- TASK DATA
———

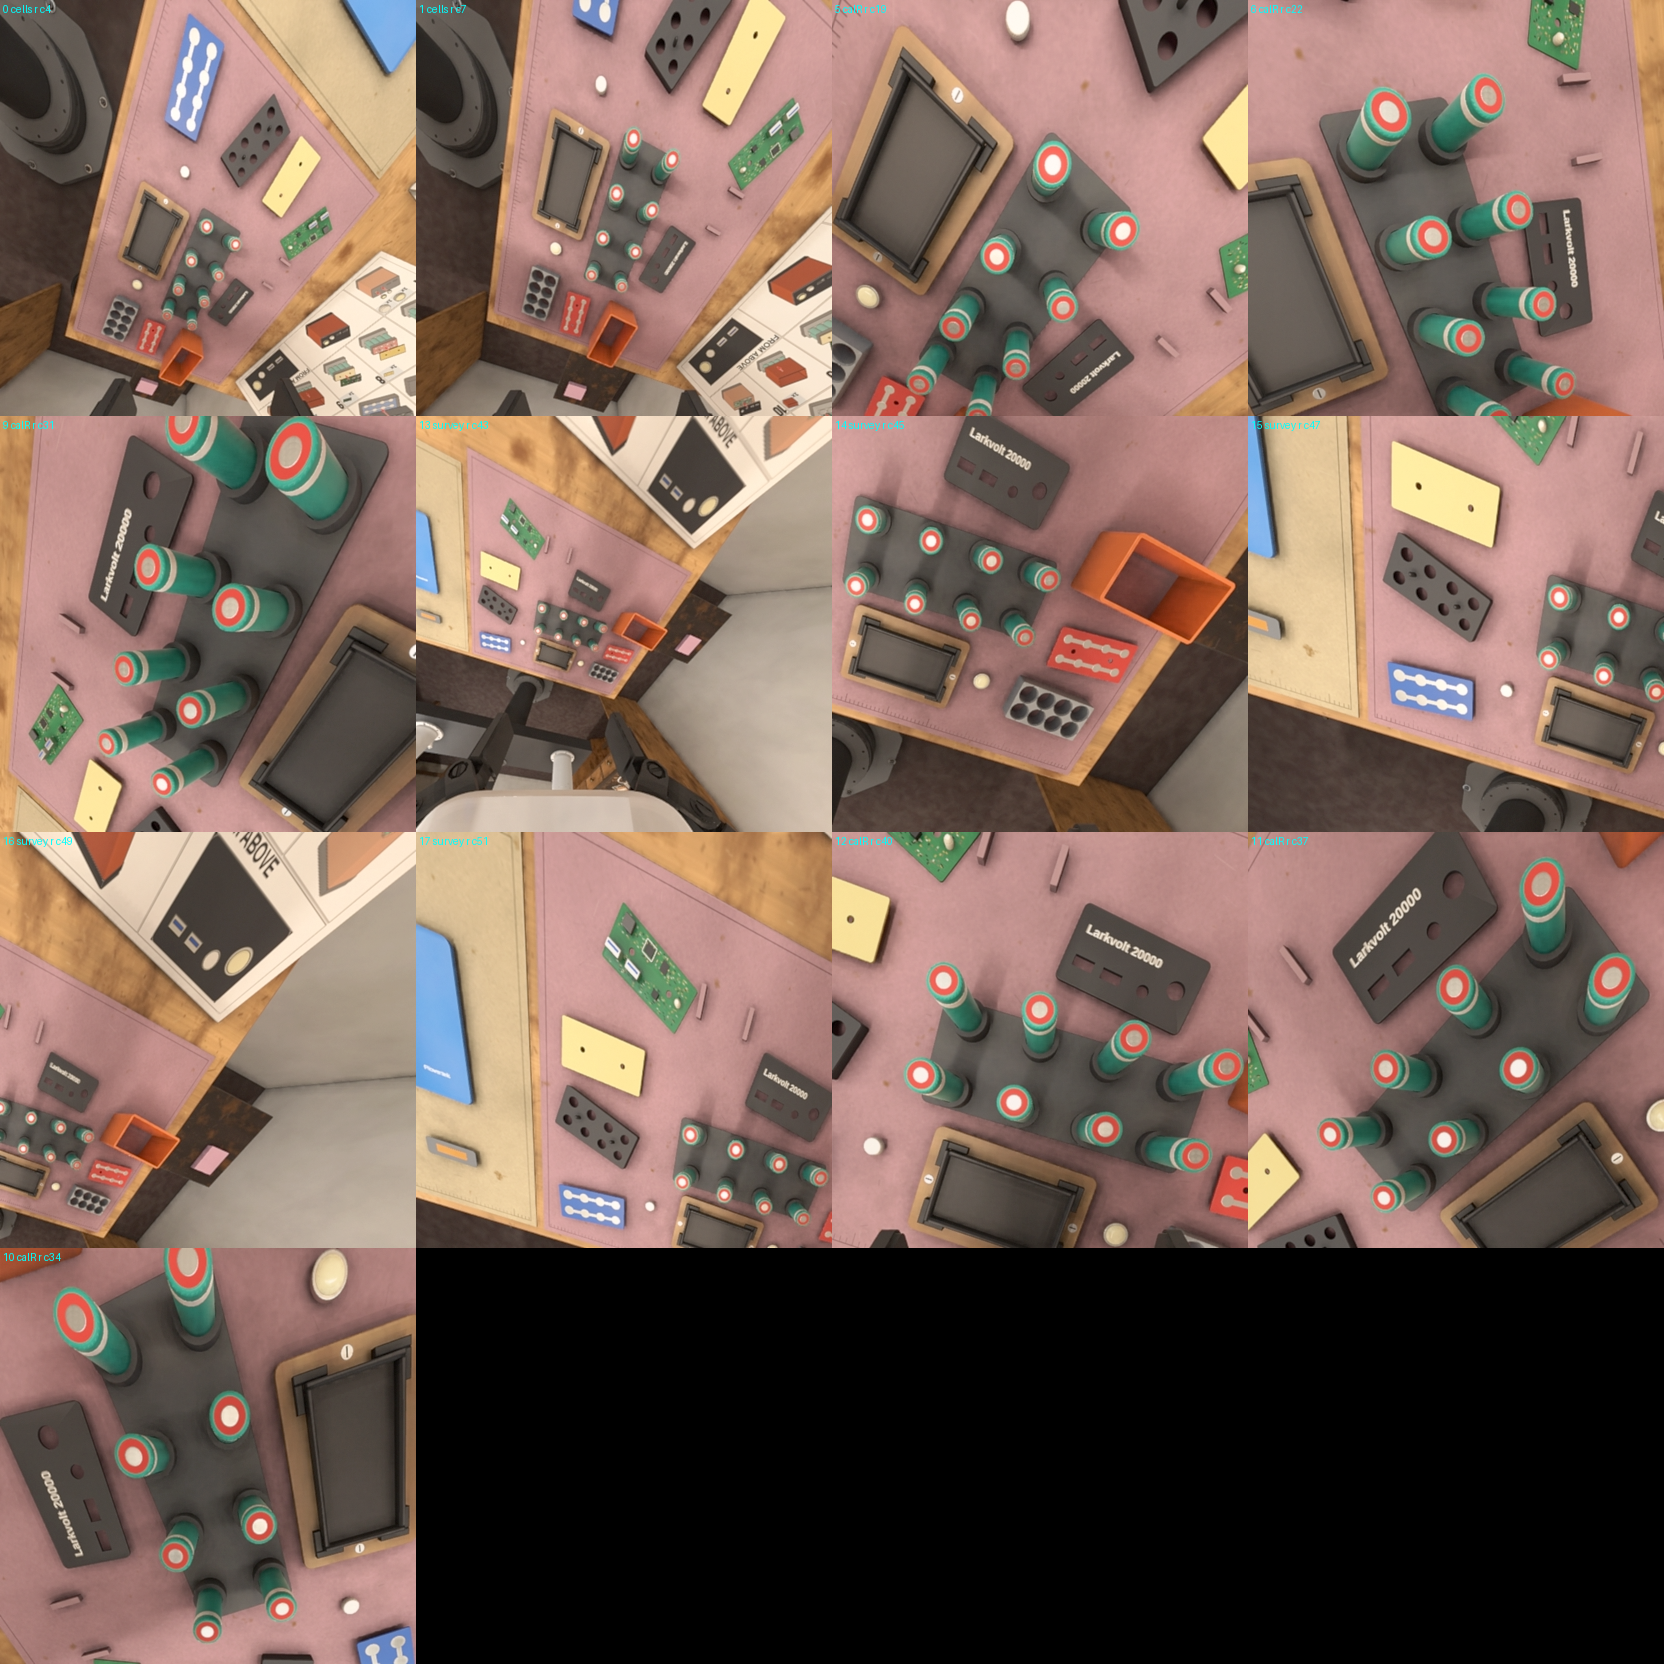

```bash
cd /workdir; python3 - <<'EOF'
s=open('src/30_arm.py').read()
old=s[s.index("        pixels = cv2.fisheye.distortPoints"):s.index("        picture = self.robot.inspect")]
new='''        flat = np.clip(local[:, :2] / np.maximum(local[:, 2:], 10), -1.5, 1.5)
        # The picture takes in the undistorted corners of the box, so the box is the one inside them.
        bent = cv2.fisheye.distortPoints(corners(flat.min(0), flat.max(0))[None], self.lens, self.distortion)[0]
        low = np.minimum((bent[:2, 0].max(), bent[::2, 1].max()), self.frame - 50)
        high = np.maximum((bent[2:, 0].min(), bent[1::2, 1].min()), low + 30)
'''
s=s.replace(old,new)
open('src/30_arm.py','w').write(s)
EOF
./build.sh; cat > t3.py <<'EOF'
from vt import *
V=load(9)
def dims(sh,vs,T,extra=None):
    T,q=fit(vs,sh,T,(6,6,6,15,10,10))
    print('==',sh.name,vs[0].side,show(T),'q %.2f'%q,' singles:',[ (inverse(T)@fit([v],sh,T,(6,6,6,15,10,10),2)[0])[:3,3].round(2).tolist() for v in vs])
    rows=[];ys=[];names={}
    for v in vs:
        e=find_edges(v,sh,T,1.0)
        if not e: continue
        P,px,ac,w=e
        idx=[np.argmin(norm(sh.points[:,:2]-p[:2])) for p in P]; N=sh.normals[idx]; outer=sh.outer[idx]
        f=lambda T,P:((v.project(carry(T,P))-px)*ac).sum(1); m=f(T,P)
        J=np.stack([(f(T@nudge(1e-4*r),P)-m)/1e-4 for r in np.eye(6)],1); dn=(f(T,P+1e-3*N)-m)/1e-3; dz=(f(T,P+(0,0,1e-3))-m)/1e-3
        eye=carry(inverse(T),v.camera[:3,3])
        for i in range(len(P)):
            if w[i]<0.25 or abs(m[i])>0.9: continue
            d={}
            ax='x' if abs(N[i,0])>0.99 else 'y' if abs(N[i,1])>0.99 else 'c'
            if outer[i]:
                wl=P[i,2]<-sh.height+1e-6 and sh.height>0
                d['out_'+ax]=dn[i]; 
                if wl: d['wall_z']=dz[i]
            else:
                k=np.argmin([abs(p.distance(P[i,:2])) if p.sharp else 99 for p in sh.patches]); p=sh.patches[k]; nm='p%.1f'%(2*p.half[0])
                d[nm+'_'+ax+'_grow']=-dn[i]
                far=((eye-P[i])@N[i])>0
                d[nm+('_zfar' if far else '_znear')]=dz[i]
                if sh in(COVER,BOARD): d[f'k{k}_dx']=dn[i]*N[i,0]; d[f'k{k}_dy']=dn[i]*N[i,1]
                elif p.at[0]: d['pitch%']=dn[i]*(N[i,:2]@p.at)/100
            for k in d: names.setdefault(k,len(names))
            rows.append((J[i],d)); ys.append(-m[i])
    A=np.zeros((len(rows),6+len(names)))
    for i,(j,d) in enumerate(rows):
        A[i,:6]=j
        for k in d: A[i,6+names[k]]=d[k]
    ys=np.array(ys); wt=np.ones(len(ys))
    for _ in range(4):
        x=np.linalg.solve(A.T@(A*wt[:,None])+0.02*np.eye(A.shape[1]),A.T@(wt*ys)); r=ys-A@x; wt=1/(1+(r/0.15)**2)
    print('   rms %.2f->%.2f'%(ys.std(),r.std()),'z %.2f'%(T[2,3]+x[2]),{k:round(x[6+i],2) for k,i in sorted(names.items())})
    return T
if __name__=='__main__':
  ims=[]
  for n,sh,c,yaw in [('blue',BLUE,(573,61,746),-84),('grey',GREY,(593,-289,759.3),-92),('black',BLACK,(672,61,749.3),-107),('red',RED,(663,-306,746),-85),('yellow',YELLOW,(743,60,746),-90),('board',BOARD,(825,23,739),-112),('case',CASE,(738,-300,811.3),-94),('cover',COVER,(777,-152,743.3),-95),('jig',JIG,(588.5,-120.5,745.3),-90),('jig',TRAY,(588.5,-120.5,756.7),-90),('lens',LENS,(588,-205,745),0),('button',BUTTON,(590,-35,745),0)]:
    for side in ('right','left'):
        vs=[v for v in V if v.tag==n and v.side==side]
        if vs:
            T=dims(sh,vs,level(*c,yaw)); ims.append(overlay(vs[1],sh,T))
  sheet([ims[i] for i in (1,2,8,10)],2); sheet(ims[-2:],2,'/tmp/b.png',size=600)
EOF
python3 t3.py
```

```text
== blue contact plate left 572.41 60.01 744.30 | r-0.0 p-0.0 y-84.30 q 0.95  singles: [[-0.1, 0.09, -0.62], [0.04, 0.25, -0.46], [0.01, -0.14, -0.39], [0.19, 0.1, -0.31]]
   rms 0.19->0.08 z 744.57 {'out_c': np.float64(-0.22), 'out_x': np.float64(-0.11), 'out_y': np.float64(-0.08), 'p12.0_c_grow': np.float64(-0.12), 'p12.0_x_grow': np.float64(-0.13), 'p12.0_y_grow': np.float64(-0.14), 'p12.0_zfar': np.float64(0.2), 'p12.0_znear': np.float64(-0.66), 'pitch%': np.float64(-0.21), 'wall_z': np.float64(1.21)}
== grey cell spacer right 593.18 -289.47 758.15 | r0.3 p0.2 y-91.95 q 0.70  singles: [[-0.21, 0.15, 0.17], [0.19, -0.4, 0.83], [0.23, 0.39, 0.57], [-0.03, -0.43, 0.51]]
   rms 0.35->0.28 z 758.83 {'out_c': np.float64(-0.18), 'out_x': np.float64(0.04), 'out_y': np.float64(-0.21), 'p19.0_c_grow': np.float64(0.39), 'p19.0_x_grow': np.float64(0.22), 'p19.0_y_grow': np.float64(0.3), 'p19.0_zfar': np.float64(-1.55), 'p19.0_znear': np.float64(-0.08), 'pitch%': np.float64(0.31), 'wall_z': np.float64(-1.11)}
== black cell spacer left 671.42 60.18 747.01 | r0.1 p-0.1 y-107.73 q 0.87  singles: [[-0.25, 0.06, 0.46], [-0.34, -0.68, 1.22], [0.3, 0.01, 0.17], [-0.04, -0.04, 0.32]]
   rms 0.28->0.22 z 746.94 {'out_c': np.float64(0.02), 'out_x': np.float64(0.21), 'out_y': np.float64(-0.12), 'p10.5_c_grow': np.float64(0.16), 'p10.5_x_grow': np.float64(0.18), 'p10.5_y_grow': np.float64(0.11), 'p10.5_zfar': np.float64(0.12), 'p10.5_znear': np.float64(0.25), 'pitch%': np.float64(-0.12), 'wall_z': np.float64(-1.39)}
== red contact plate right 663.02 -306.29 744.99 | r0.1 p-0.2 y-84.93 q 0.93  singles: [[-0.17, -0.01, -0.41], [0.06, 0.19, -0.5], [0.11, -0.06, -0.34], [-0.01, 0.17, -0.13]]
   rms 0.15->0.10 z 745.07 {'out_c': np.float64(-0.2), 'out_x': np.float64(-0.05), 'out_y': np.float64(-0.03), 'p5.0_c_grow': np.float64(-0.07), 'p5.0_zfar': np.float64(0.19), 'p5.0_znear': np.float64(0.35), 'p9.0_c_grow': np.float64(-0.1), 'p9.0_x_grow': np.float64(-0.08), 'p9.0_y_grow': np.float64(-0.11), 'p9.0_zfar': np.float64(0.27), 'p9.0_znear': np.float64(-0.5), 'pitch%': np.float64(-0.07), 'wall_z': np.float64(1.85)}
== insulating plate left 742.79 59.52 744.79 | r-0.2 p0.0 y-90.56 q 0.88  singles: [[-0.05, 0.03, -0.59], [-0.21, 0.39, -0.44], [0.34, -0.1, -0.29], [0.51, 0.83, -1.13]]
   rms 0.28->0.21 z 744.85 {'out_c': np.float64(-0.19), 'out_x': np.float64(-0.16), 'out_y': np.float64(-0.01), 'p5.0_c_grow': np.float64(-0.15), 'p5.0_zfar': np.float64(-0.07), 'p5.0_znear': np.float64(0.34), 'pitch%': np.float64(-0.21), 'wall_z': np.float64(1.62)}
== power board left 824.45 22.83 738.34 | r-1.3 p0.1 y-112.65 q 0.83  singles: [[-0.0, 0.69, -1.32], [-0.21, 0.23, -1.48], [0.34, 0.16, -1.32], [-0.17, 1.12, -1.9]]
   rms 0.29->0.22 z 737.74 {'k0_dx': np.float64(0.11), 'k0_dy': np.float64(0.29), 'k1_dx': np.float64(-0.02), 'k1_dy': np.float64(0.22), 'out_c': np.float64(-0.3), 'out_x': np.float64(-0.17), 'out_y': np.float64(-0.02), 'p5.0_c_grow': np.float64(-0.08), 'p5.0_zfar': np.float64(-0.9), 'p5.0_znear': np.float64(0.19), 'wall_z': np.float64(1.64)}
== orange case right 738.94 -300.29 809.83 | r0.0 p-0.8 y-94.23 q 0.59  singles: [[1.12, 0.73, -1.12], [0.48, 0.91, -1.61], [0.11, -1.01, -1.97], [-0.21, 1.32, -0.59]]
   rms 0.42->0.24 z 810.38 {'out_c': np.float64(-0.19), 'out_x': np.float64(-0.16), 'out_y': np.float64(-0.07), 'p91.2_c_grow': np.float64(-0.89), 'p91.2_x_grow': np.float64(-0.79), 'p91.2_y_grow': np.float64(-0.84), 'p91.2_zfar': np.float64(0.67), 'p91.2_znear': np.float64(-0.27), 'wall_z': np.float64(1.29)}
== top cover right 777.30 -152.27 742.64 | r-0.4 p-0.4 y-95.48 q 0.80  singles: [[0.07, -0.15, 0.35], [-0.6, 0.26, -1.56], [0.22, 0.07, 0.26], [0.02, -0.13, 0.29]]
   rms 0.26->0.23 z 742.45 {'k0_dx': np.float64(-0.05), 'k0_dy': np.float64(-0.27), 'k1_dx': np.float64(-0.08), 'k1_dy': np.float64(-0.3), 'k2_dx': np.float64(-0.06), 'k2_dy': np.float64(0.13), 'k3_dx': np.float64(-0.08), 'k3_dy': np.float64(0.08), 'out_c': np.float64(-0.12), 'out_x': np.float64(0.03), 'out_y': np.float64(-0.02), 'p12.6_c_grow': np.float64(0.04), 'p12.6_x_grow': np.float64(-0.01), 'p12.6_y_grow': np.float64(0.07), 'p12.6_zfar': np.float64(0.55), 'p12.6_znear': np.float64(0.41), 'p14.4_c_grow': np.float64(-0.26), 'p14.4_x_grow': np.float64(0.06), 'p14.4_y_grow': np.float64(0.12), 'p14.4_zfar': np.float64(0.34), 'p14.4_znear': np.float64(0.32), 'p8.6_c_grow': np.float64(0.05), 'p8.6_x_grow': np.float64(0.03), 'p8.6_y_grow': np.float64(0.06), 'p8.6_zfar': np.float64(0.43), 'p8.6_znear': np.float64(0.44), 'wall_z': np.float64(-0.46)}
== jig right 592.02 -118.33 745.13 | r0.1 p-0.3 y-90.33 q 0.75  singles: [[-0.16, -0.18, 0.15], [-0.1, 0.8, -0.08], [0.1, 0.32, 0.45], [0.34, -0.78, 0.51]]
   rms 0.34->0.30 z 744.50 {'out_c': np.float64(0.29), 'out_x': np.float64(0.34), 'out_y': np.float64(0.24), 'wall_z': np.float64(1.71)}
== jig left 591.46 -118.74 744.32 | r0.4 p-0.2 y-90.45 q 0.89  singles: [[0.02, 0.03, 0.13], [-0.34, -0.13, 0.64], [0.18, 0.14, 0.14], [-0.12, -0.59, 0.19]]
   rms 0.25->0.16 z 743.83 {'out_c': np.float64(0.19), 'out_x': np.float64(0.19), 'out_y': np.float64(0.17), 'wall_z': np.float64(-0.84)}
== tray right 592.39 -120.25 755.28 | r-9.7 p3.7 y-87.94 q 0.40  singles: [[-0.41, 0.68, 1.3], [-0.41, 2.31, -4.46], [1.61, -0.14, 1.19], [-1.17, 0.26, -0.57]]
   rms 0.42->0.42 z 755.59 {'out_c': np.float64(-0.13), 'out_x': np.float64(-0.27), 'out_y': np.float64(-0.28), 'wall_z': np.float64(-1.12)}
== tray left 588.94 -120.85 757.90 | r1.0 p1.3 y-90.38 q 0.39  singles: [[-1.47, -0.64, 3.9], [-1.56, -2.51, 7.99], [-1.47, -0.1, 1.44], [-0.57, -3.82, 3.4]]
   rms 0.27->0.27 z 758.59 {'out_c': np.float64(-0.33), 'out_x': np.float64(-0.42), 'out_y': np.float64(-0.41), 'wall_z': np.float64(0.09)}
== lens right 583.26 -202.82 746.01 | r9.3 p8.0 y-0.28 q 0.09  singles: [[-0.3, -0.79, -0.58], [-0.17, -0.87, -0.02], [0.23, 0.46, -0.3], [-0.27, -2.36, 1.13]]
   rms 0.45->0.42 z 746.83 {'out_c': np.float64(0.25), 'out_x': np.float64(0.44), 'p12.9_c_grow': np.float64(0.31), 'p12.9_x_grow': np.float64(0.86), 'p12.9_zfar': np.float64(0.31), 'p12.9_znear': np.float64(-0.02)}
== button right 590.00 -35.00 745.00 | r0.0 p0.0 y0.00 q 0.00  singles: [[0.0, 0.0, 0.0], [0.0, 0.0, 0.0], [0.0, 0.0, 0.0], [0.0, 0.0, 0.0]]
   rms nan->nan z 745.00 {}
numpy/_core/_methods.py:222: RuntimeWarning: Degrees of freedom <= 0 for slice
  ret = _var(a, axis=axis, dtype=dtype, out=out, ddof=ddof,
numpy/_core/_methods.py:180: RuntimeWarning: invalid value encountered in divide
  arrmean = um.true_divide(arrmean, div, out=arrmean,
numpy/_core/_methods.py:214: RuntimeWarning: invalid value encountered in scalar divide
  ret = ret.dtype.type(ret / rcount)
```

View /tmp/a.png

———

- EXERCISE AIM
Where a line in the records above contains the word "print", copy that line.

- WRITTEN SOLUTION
    print('==',sh.name,vs[0].side,show(T),'q %.2f'%q,' singles:',[ (inverse(T)@fit([v],sh,T,(6,6,6,15,10,10),2)[0])[:3,3].round(2).tolist() for v in vs])
    print('   rms %.2f->%.2f'%(ys.std(),r.std()),'z %.2f'%(T[2,3]+x[2]),{k:round(x[6+i],2) for k,i in sorted(names.items())})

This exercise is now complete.